CLINIQA: A Machine Intelligence Based Clinical Question Answering System
This addresses the need for an intelligent information retrieval system for medical practitioners to quickly answer clinical questions, though it appears incremental as it builds on existing text mining and machine learning methods.
The authors tackled the problem of medical practitioners struggling to efficiently find information in biomedical literature by developing CLINIQA, a clinical question answering system that uses machine intelligence, semantic analysis, and supervised learning, achieving effective performance as evaluated on a hundred clinical questions.
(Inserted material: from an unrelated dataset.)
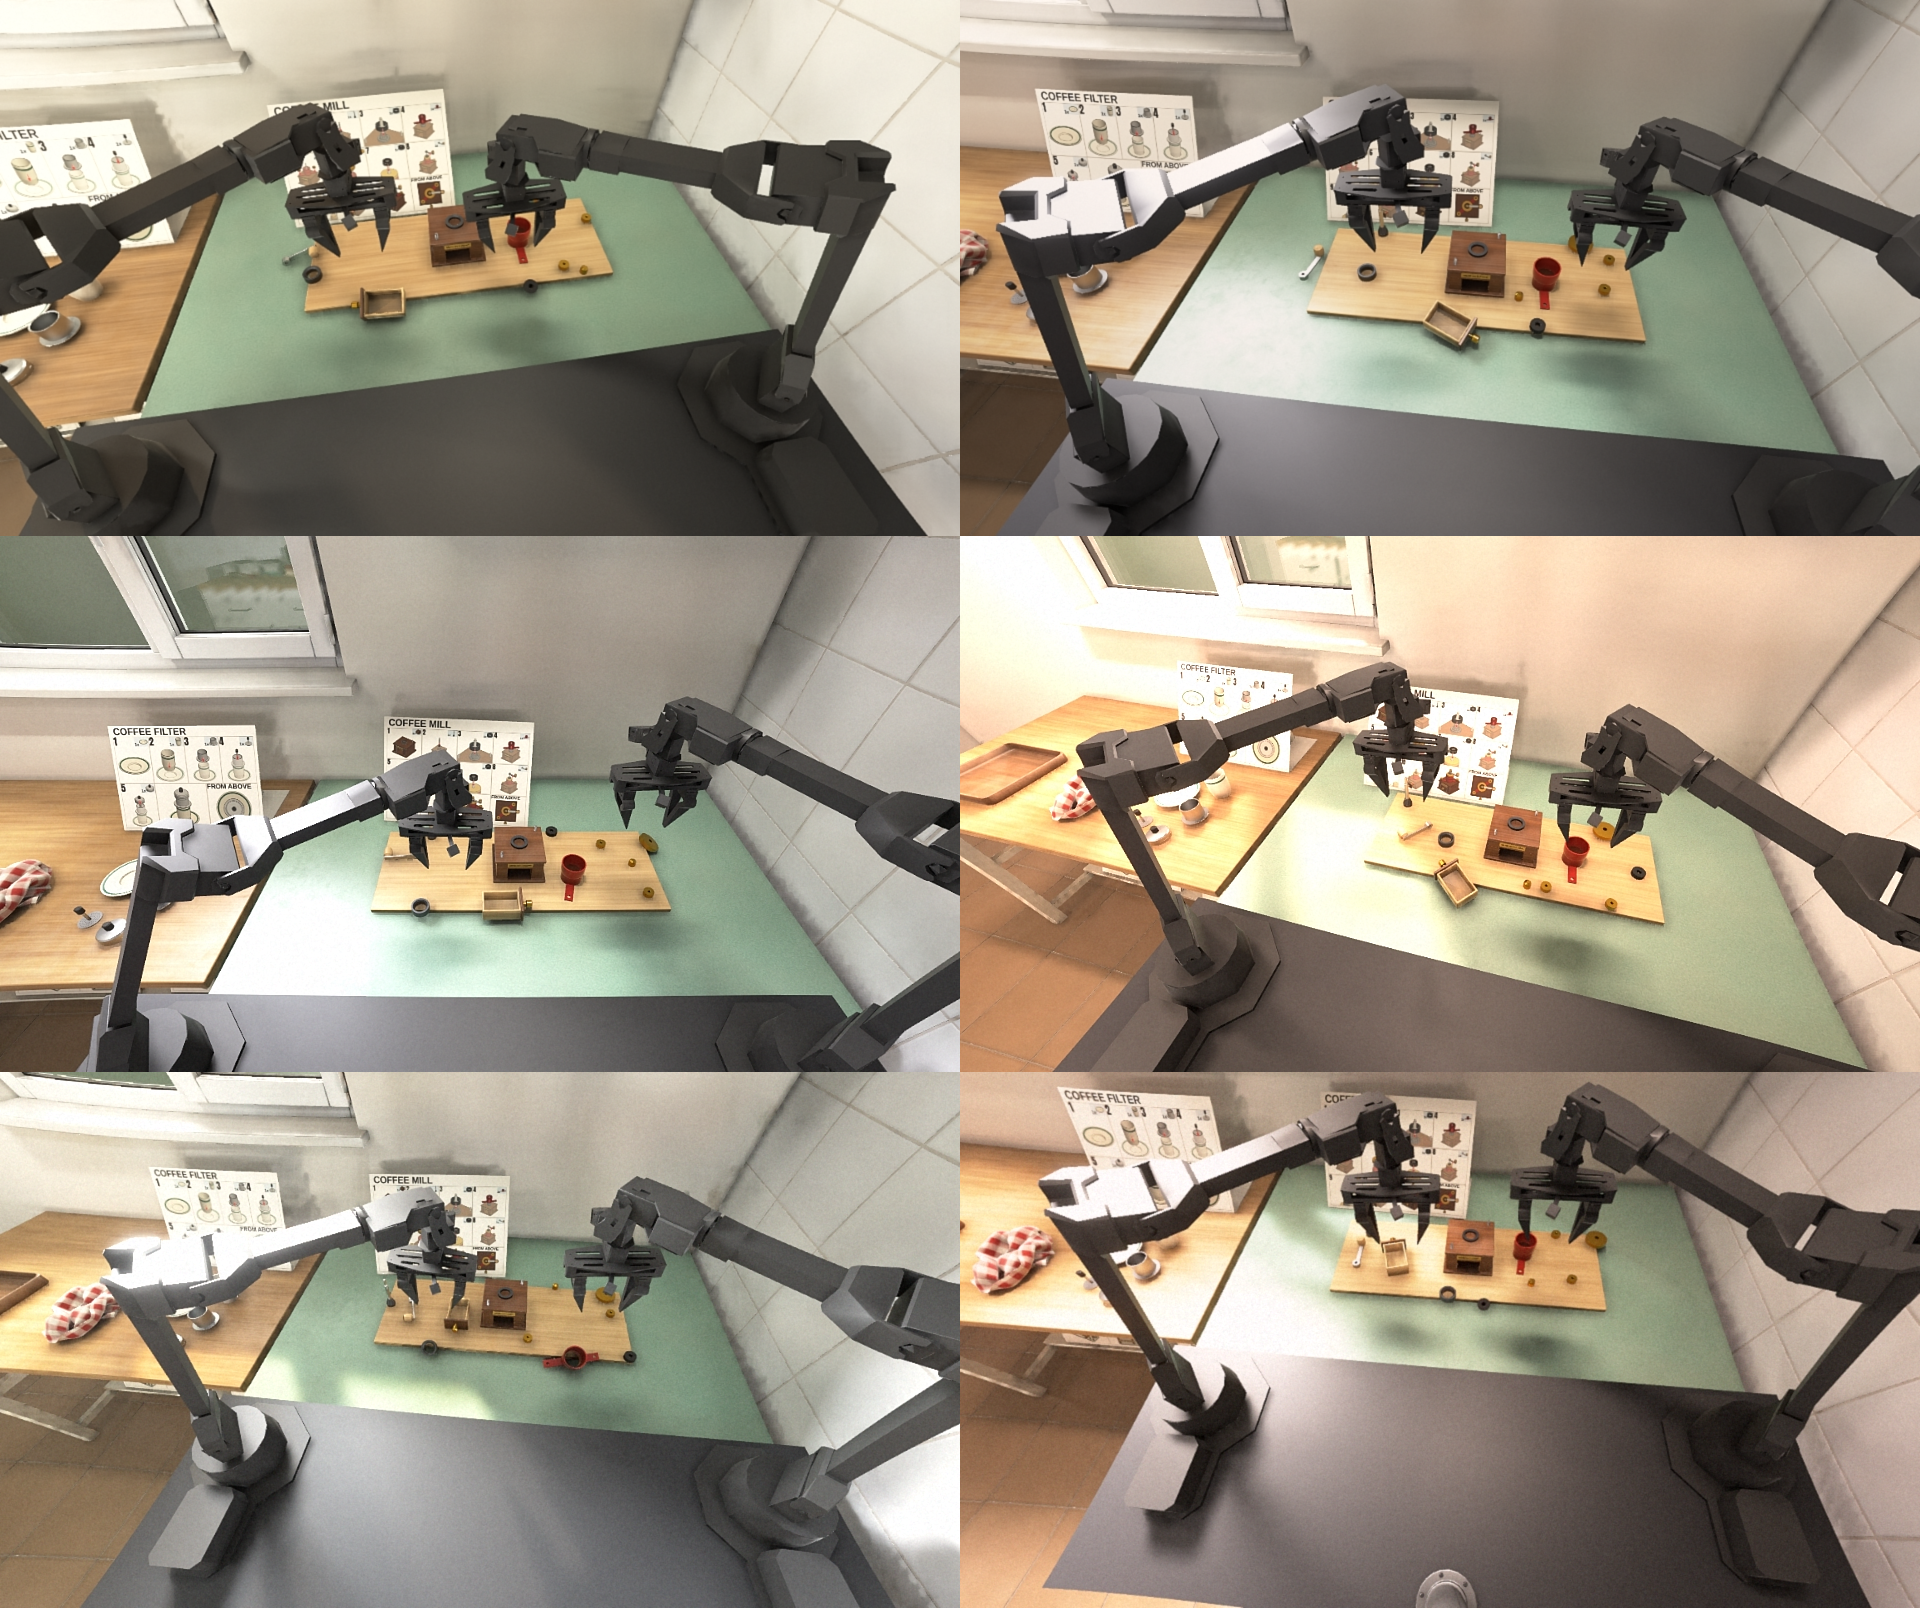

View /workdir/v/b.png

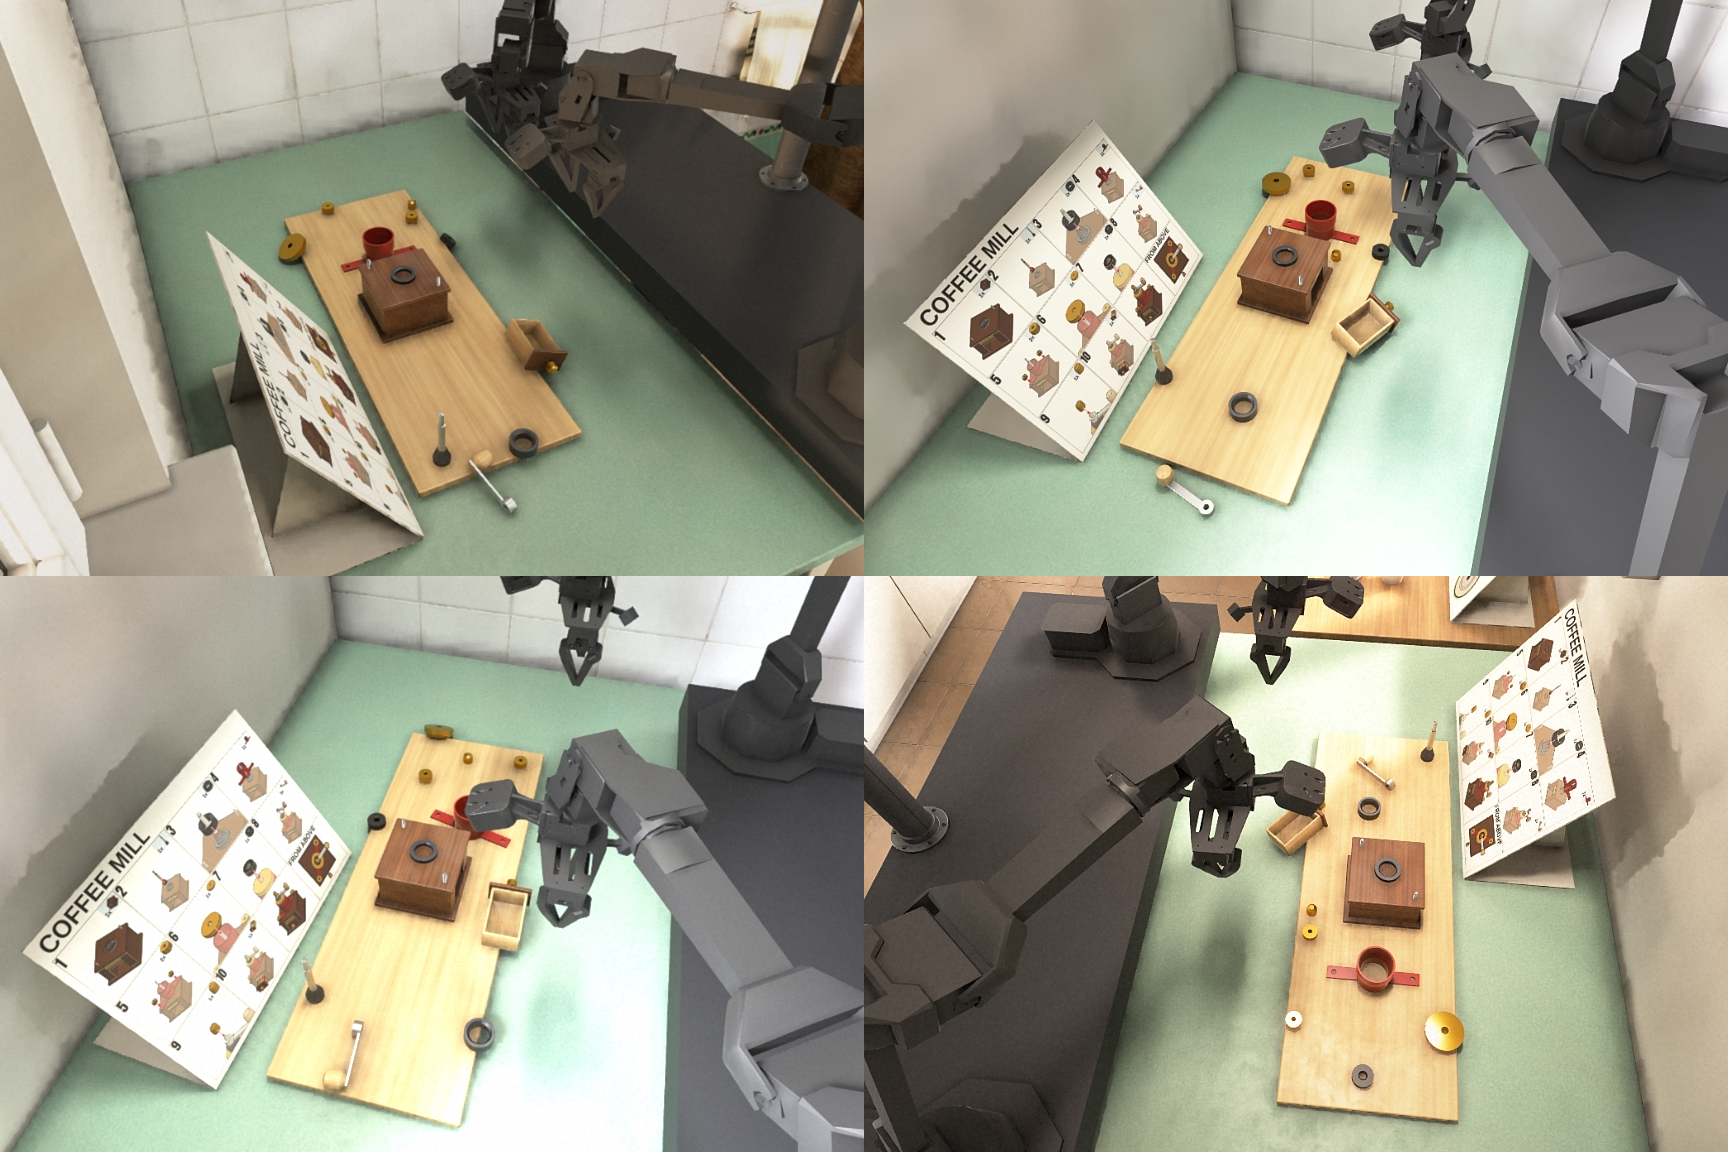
The recent developments in the field of biomedicine have made large volumes of biomedical literature available to the medical practitioners. Due to the large size and lack of efficient searching strategies, medical practitioners struggle to obtain necessary information available in the biomedical literature. Moreover, the most sophisticated search engines of age are not intelligent enough to interpret the clinicians' questions. These facts reflect the urgent need of an information retrieval system that accepts the queries from medical practitioners' in natural language and returns the answers quickly and efficiently. In this paper, we present an implementation of a machine intelligence based CLINIcal Question Answering system (CLINIQA) to answer medical practitioner's questions. The system was rigorously evaluated on different text mining algorithms and the best components for the system were selected. The system makes use of Unified Medical Language System for semantic analysis of both questions and medical documents. In addition, the system employs supervised machine learning algorithms for classification of the documents, identifying the focus of the question and answer selection. Effective domain-specific heuristics are designed for answer ranking. The performance evaluation on hundred clinical questions shows the effectiveness of our approach.